He grinned back before he had time to think, finding the movement less clunky than last time. It didn’t matter that he didn’t get the joke when she looked at him like that.

Can you go in and identify substance?

We tried a drone and it was incinerated.

Good thing they were non-sentient, though they also weren’t an unlimited supply. He frowned. So the red ball was incinerator hot, which made sense since it was the heat source, but he felt only a small level of heat emanating from two feet away. That was also different. Despite the various thoughts sifting through his mind, he was unable to halt the question he shouldn’t ask. It was another giveaway. “J.J. Abrams?”

Question marks popped into her eyes again. What would it take to get her to ask a question?

“A geek who hasn’t seen
Star Trek
. I do not know what to say.”

He knew what he’d like to do. Her brows rose towards her hairline, as if she’d picked up on his longing, but before she could react, Ric interrupted them again.

“Prof? How’s it going in here?”

“Professor.” The low beam smile curved her lips and formed attractive lines around her eyes. “Maybe I should reconsider the benefits of a higher education.”

His thought processes broke into pieces, reforming into new patterns. Was she…could she be…flirting with him? Would someone like her flirt with someone like him? He could be misreading her. Her smile deepened and his thoughts split again. Perhaps it was a combination of her smile and the look in her eyes. Or a dampening effect from the nanites. Or the years in crazy. Had he considered girls before? Pondered their smiles, their lips? Their scents? How had he missed this key part of human existence? He now better understood sirens from the myths. Had the racket in his head been so loud he missed this? If it had, he owed the nanites more than he realized.

You are welcome.

Robert sensed amusement from them.

“A minute, Prof?” Ric sounded amused, too.

With reluctance he tried to hide, Robert straightened. Emily rose with him, her gaze holding his until he had to turn away. Just outside the engine room, Ric looked at him without enthusiasm.

“So?”

“We’re still assessing the problem.” He looked at Ric with assumed calm and dared him to call it a bluff.

“We?” Ric’s brows rose as close to his hairline as they could. His voice lowered. “There is no we that involves her, Prof. We’re the only
we
on this op.”

Robert had read the mission reports about the various alien contacts, both away and here on Earth. They’d all gotten to have a she on their op—even Fyn had a she—so why couldn’t he have a she?

“She knows engines. And Twitchet’s work. And this is her property.”

Good save.

It seemed the nanites wanted a she on the op, too. Or this she.
It wasn’t a save. It is the truth.

Of course.
A pause.
We like her, too.
She is unlike anyone you have interacted with since we integrated.

She’s not like anyone I met before our integration.
Not that there’d been a lot of non-scientists in his pre-this life.

We would like to observe how she thinks. She communicates in a manner new to us.

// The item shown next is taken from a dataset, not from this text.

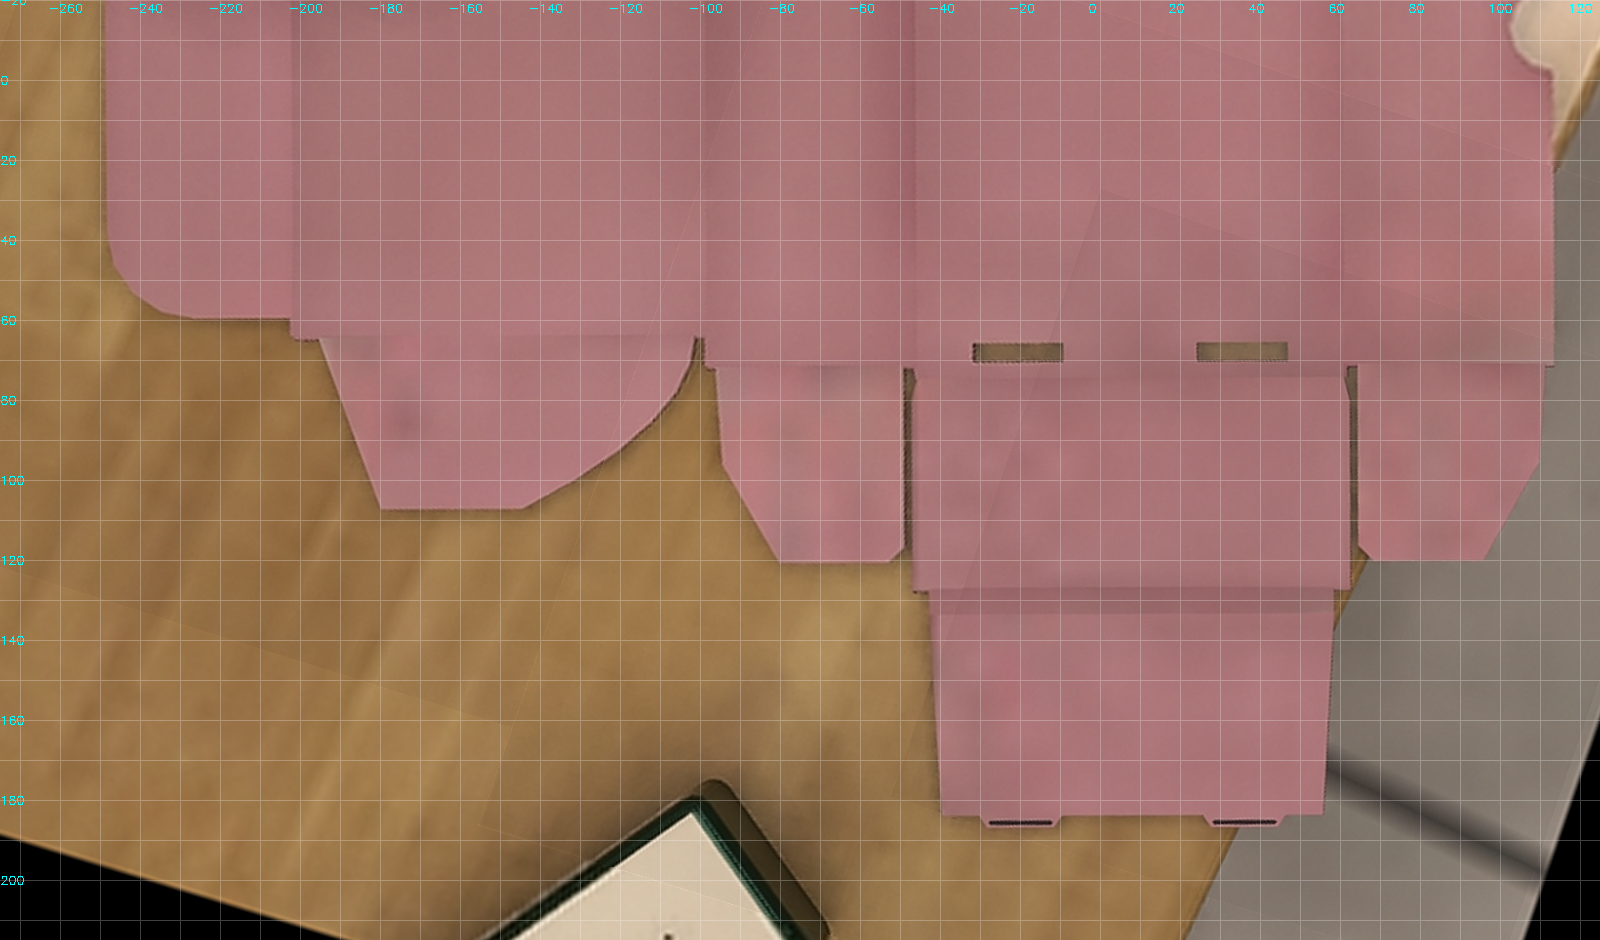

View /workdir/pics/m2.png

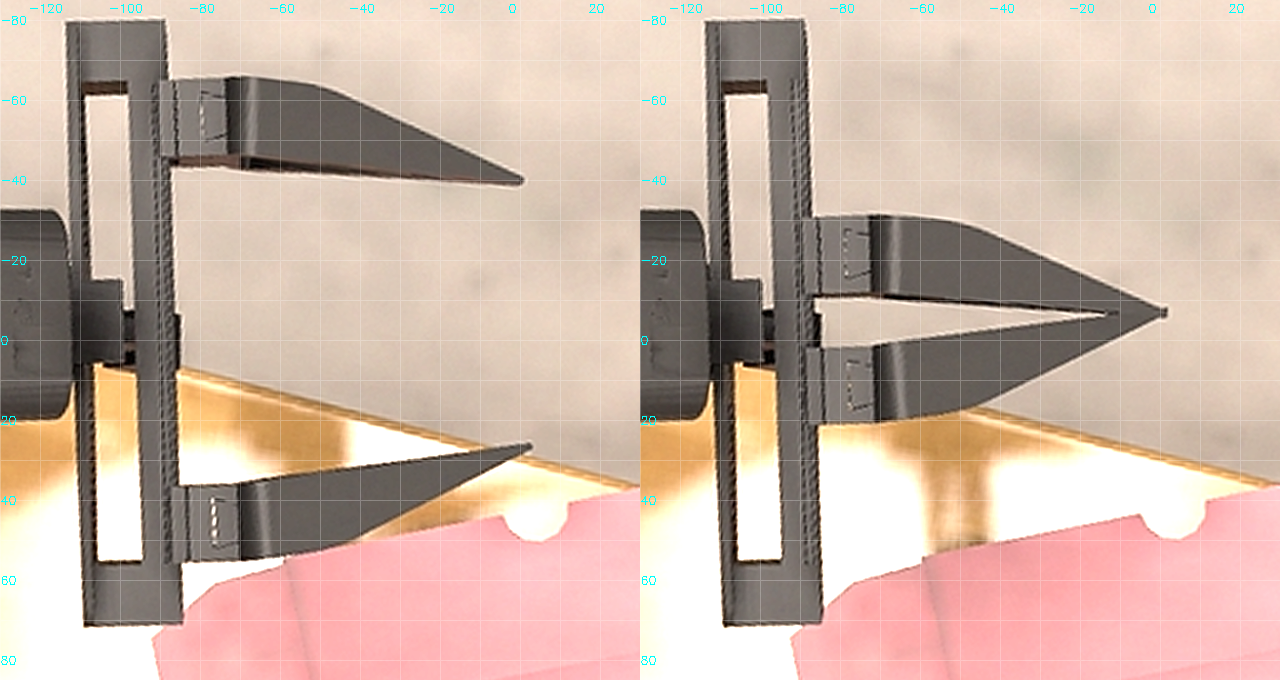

They were united. Robert couldn’t feel the difference between them, which was also different. This much different, in the past, would have him curled in a ball in a corner. He liked this present better.

As do we.

“Right. Just be careful.” Ric looked past Robert and stiffened. “Holy Hannah, is Twitchet related to J.J. Abrams?”

Emily, who had moved to the other side of the machine, peeked out long enough to chuckle with him. Robert felt a stab of annoyance. Ric had a girl. He didn’t need another one. Not that Robert had Emily in any sense or definition of the word.

You like her.

Like seemed inadequate to quantify his reactions to Emily, but he just gave a mental nod.

Constilinium.

What?

We have been searching our databases and yours for the red energy sphere. It is preferable to incineration.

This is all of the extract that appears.